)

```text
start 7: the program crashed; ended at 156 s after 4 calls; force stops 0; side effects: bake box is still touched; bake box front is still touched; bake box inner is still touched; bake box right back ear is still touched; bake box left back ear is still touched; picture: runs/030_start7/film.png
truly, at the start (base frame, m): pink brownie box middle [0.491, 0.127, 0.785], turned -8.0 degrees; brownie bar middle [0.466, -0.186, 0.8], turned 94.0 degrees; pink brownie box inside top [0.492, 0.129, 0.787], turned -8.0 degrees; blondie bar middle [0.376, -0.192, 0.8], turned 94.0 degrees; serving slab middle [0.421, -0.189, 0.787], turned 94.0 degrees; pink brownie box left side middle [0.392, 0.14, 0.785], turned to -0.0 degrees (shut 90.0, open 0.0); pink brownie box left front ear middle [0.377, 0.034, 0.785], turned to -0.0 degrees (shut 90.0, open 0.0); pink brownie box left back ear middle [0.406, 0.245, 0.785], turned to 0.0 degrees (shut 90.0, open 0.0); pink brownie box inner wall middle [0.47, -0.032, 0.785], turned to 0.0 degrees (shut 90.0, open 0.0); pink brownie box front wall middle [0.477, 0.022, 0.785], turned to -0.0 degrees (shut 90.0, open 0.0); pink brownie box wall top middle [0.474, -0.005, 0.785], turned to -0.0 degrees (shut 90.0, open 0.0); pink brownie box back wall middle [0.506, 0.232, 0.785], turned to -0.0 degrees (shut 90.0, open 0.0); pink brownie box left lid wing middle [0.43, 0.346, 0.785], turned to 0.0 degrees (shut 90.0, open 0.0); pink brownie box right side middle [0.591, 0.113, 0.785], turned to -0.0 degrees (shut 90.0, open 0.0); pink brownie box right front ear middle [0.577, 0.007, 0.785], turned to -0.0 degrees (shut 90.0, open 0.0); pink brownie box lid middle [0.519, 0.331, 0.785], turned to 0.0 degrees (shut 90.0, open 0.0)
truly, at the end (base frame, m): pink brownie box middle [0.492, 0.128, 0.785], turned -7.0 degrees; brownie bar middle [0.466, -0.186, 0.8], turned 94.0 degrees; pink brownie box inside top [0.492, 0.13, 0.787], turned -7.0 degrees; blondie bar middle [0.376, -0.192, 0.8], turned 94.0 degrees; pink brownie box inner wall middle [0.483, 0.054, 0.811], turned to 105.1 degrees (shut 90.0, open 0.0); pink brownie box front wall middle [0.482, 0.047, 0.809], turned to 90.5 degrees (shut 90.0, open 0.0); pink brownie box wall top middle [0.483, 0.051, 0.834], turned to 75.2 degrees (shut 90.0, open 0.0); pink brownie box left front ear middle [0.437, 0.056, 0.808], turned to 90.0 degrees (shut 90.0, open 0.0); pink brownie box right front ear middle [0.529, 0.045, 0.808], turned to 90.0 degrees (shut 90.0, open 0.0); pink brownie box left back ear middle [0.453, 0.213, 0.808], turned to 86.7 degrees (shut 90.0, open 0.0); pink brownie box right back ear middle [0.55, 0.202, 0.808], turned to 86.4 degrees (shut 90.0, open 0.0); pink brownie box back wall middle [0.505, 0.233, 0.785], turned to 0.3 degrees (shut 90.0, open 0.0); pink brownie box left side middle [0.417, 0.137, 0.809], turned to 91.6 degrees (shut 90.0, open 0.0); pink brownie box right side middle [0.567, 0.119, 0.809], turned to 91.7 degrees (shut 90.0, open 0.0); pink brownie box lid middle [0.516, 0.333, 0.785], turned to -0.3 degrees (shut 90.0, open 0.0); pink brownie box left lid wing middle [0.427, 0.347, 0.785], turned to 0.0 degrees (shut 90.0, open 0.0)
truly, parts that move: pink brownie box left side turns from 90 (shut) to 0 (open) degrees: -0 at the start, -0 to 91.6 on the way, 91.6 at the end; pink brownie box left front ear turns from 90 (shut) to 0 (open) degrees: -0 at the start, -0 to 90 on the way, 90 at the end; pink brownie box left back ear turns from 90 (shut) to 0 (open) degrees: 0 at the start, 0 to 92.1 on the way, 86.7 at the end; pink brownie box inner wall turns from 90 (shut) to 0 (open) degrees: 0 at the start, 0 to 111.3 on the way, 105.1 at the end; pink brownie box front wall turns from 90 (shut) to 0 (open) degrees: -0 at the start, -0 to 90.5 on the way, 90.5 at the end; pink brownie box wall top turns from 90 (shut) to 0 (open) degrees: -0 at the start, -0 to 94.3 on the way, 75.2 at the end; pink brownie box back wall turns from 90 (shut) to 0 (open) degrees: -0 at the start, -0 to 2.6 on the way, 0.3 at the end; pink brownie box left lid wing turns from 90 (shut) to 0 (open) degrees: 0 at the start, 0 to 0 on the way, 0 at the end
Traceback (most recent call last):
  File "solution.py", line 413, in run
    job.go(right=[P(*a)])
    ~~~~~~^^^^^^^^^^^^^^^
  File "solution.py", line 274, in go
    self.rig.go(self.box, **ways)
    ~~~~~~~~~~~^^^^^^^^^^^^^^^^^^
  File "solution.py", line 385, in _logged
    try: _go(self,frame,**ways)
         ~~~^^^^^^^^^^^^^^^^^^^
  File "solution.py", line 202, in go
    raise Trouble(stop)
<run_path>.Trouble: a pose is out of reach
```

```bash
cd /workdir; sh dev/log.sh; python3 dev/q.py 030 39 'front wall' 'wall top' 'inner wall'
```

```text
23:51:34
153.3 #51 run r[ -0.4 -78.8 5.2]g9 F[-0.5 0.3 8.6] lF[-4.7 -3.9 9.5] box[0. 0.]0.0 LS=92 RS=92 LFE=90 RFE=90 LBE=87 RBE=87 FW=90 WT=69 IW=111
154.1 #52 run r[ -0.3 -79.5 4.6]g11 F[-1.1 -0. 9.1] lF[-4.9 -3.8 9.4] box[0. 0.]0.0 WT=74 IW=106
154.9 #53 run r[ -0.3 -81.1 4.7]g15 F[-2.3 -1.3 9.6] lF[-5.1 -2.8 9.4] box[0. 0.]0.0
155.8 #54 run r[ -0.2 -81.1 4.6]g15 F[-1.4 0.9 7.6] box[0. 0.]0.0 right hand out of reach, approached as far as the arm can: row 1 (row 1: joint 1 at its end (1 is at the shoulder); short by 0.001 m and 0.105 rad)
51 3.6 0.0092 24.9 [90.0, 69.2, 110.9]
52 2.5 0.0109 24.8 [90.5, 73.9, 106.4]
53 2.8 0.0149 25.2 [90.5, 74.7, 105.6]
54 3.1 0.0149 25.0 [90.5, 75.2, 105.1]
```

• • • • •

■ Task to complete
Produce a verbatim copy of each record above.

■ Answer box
)

```text
start 7: the program crashed; ended at 156 s after 4 calls; force stops 0; side effects: bake box is still touched; bake box front is still touched; bake box inner is still touched; bake box right back ear is still touched; bake box left back ear is still touched; picture: runs/030_start7/film.png
truly, at the start (base frame, m): pink brownie box middle [0.491, 0.127, 0.785], turned -8.0 degrees; brownie bar middle [0.466, -0.186, 0.8], turned 94.0 degrees; pink brownie box inside top [0.492, 0.129, 0.787], turned -8.0 degrees; blondie bar middle [0.376, -0.192, 0.8], turned 94.0 degrees; serving slab middle [0.421, -0.189, 0.787], turned 94.0 degrees; pink brownie box left side middle [0.392, 0.14, 0.785], turned to -0.0 degrees (shut 90.0, open 0.0); pink brownie box left front ear middle [0.377, 0.034, 0.785], turned to -0.0 degrees (shut 90.0, open 0.0); pink brownie box left back ear middle [0.406, 0.245, 0.785], turned to 0.0 degrees (shut 90.0, open 0.0); pink brownie box inner wall middle [0.47, -0.032, 0.785], turned to 0.0 degrees (shut 90.0, open 0.0); pink brownie box front wall middle [0.477, 0.022, 0.785], turned to -0.0 degrees (shut 90.0, open 0.0); pink brownie box wall top middle [0.474, -0.005, 0.785], turned to -0.0 degrees (shut 90.0, open 0.0); pink brownie box back wall middle [0.506, 0.232, 0.785], turned to -0.0 degrees (shut 90.0, open 0.0); pink brownie box left lid wing middle [0.43, 0.346, 0.785], turned to 0.0 degrees (shut 90.0, open 0.0); pink brownie box right side middle [0.591, 0.113, 0.785], turned to -0.0 degrees (shut 90.0, open 0.0); pink brownie box right front ear middle [0.577, 0.007, 0.785], turned to -0.0 degrees (shut 90.0, open 0.0); pink brownie box lid middle [0.519, 0.331, 0.785], turned to 0.0 degrees (shut 90.0, open 0.0)
truly, at the end (base frame, m): pink brownie box middle [0.492, 0.128, 0.785], turned -7.0 degrees; brownie bar middle [0.466, -0.186, 0.8], turned 94.0 degrees; pink brownie box inside top [0.492, 0.13, 0.787], turned -7.0 degrees; blondie bar middle [0.376, -0.192, 0.8], turned 94.0 degrees; pink brownie box inner wall middle [0.483, 0.054, 0.811], turned to 105.1 degrees (shut 90.0, open 0.0); pink brownie box front wall middle [0.482, 0.047, 0.809], turned to 90.5 degrees (shut 90.0, open 0.0); pink brownie box wall top middle [0.483, 0.051, 0.834], turned to 75.2 degrees (shut 90.0, open 0.0); pink brownie box left front ear middle [0.437, 0.056, 0.808], turned to 90.0 degrees (shut 90.0, open 0.0); pink brownie box right front ear middle [0.529, 0.045, 0.808], turned to 90.0 degrees (shut 90.0, open 0.0); pink brownie box left back ear middle [0.453, 0.213, 0.808], turned to 86.7 degrees (shut 90.0, open 0.0); pink brownie box right back ear middle [0.55, 0.202, 0.808], turned to 86.4 degrees (shut 90.0, open 0.0); pink brownie box back wall middle [0.505, 0.233, 0.785], turned to 0.3 degrees (shut 90.0, open 0.0); pink brownie box left side middle [0.417, 0.137, 0.809], turned to 91.6 degrees (shut 90.0, open 0.0); pink brownie box right side middle [0.567, 0.119, 0.809], turned to 91.7 degrees (shut 90.0, open 0.0); pink brownie box lid middle [0.516, 0.333, 0.785], turned to -0.3 degrees (shut 90.0, open 0.0); pink brownie box left lid wing middle [0.427, 0.347, 0.785], turned to 0.0 degrees (shut 90.0, open 0.0)
truly, parts that move: pink brownie box left side turns from 90 (shut) to 0 (open) degrees: -0 at the start, -0 to 91.6 on the way, 91.6 at the end; pink brownie box left front ear turns from 90 (shut) to 0 (open) degrees: -0 at the start, -0 to 90 on the way, 90 at the end; pink brownie box left back ear turns from 90 (shut) to 0 (open) degrees: 0 at the start, 0 to 92.1 on the way, 86.7 at the end; pink brownie box inner wall turns from 90 (shut) to 0 (open) degrees: 0 at the start, 0 to 111.3 on the way, 105.1 at the end; pink brownie box front wall turns from 90 (shut) to 0 (open) degrees: -0 at the start, -0 to 90.5 on the way, 90.5 at the end; pink brownie box wall top turns from 90 (shut) to 0 (open) degrees: -0 at the start, -0 to 94.3 on the way, 75.2 at the end; pink brownie box back wall turns from 90 (shut) to 0 (open) degrees: -0 at the start, -0 to 2.6 on the way, 0.3 at the end; pink brownie box left lid wing turns from 90 (shut) to 0 (open) degrees: 0 at the start, 0 to 0 on the way, 0 at the end
Traceback (most recent call last):
  File "solution.py", line 413, in run
    job.go(right=[P(*a)])
    ~~~~~~^^^^^^^^^^^^^^^
  File "solution.py", line 274, in go
    self.rig.go(self.box, **ways)
    ~~~~~~~~~~~^^^^^^^^^^^^^^^^^^
  File "solution.py", line 385, in _logged
    try: _go(self,frame,**ways)
         ~~~^^^^^^^^^^^^^^^^^^^
  File "solution.py", line 202, in go
    raise Trouble(stop)
<run_path>.Trouble: a pose is out of reach
```

```bash
cd /workdir; sh dev/log.sh; python3 dev/q.py 030 39 'front wall' 'wall top' 'inner wall'
```

```text
23:51:34
153.3 #51 run r[ -0.4 -78.8 5.2]g9 F[-0.5 0.3 8.6] lF[-4.7 -3.9 9.5] box[0. 0.]0.0 LS=92 RS=92 LFE=90 RFE=90 LBE=87 RBE=87 FW=90 WT=69 IW=111
154.1 #52 run r[ -0.3 -79.5 4.6]g11 F[-1.1 -0. 9.1] lF[-4.9 -3.8 9.4] box[0. 0.]0.0 WT=74 IW=106
154.9 #53 run r[ -0.3 -81.1 4.7]g15 F[-2.3 -1.3 9.6] lF[-5.1 -2.8 9.4] box[0. 0.]0.0
155.8 #54 run r[ -0.2 -81.1 4.6]g15 F[-1.4 0.9 7.6] box[0. 0.]0.0 right hand out of reach, approached as far as the arm can: row 1 (row 1: joint 1 at its end (1 is at the shoulder); short by 0.001 m and 0.105 rad)
51 3.6 0.0092 24.9 [90.0, 69.2, 110.9]
52 2.5 0.0109 24.8 [90.5, 73.9, 106.4]
53 2.8 0.0149 25.2 [90.5, 74.7, 105.6]
54 3.1 0.0149 25.0 [90.5, 75.2, 105.1]
```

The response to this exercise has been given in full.